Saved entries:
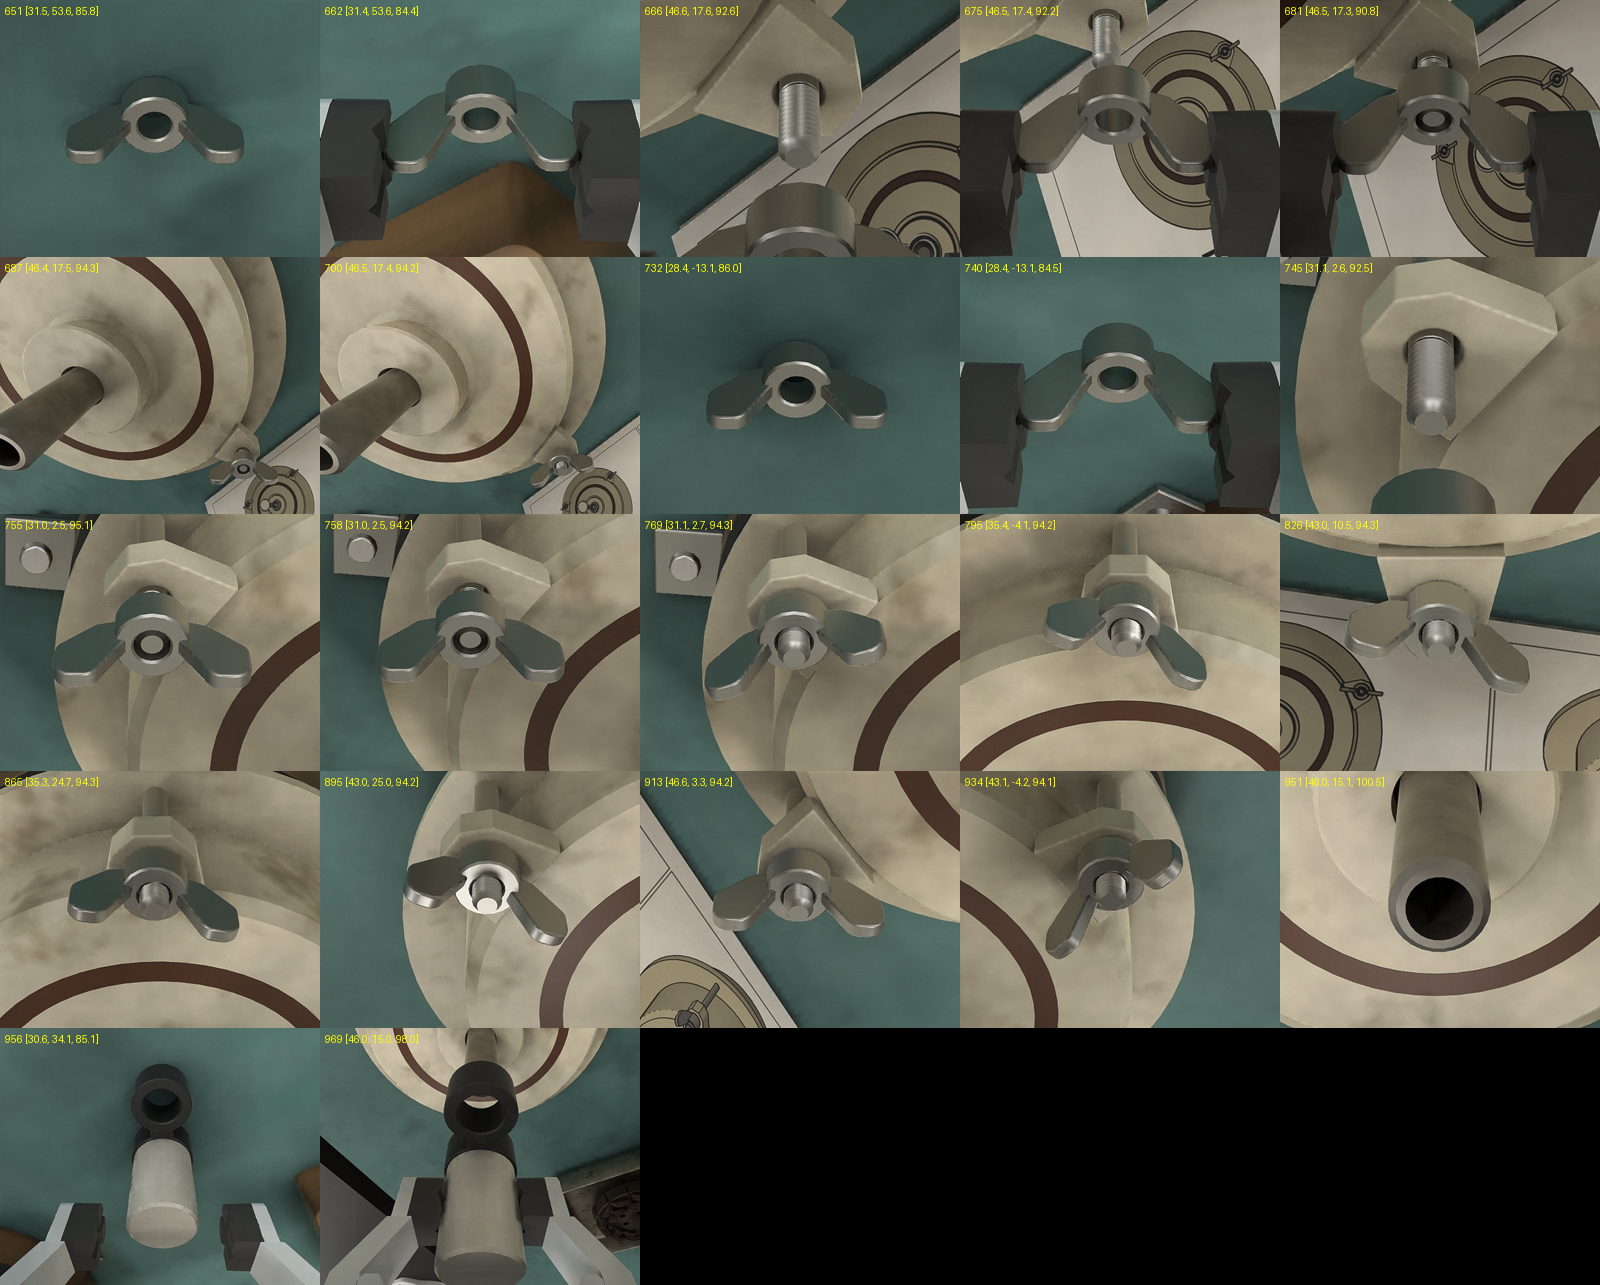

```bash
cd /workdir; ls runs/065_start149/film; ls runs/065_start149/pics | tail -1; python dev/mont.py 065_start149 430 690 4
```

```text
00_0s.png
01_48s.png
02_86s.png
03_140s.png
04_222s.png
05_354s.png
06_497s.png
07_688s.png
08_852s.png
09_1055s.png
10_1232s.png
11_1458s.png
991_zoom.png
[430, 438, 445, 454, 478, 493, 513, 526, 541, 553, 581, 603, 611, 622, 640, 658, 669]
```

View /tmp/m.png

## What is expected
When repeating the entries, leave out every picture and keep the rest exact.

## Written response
```bash
cd /workdir; ls runs/065_start149/film; ls runs/065_start149/pics | tail -1; python dev/mont.py 065_start149 430 690 4
```

```text
00_0s.png
01_48s.png
02_86s.png
03_140s.png
04_222s.png
05_354s.png
06_497s.png
07_688s.png
08_852s.png
09_1055s.png
10_1232s.png
11_1458s.png
991_zoom.png
[430, 438, 445, 454, 478, 493, 513, 526, 541, 553, 581, 603, 611, 622, 640, 658, 669]
```

View /tmp/m.png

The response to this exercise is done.